In this example, the indemnification relates to the performance of Service Inc, not Consumer Corp; therefore, it is not eligible for the scope exception in ASC 460-10-15-7(i) related to its own future performance. See FG 2.4 for information on scope exceptions.
EXAMPLE FG 2-2
Indemnification of a subsidiary’s past actions
LCD Corp sells its subsidiary, Subsidiary Inc, to FG Corp. As part of the sales agreement, LCD Corp agrees to indemnify the directors and officers of FG Corp for any third-party claims and matters that may arise related to Subsidiary Inc's past actions.
Does the sales agreement contain a guarantee within the scope of ASC 460?
Analysis
Yes, the indemnification is a guarantee within the scope of ASC 460 because it is not dependent upon Subsidiary's (or LCD's) future performance, but rather on its past performance.
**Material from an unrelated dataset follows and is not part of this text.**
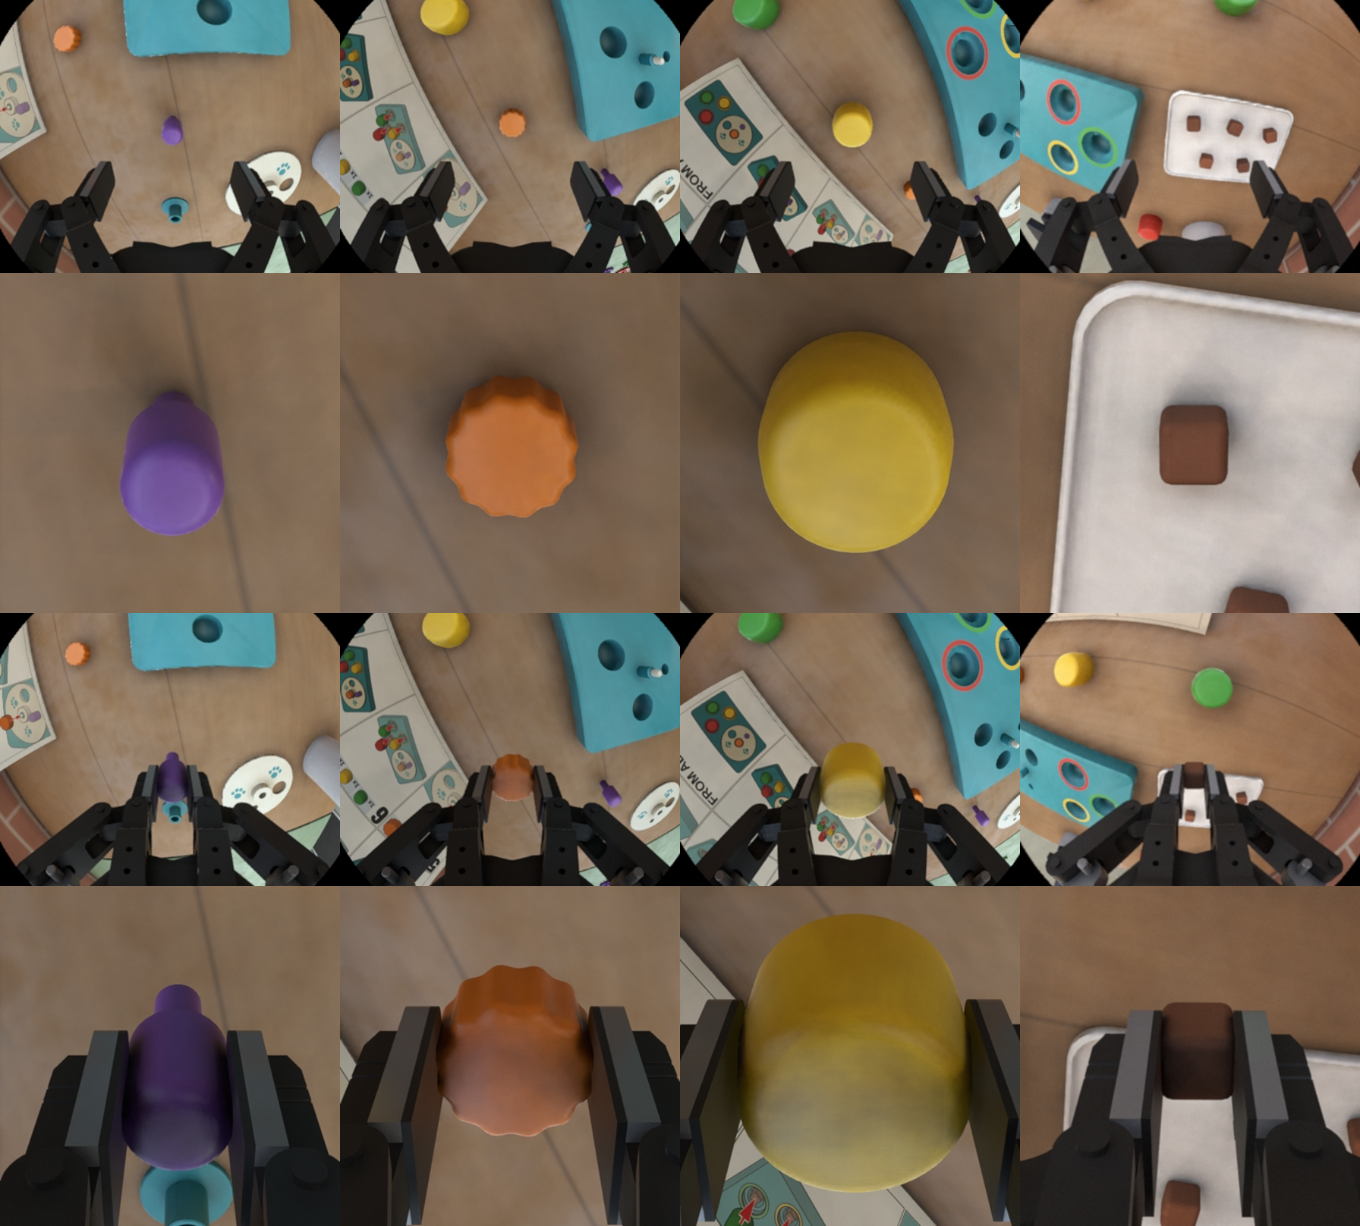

LCD is guaranteeing to reimburse the directors and officers of FG Corp for any future claims related to Subsidiary Inc's past performance.

2.3.4 Indirect guarantees of the indebtedness of others

An indirect guarantee of indebtedness requires that the guarantor make a payment to the debtor upon the occurrence of specified events under conditions whereby (1) once the funds are transferred from the guarantor to the debtor, the funds become legally available to creditors as a result of their claims against the debtor, and (2) those creditors can enforce the debtor’s claims against the guarantor under the agreement. An indirect guarantee of indebtedness ensures the borrower will have sufficient funds to repay its creditors. ASC 460-10-20 provides examples of indirect guarantees.

Partial definition from ASC 460-10-20

Examples of indirect guarantees include agreements to advance funds if a debtor’s net income, coverage of fixed charges, or working capital falls below a specified minimum.

A guarantee of the debt of a third-party is generally within the scope of ASC 460.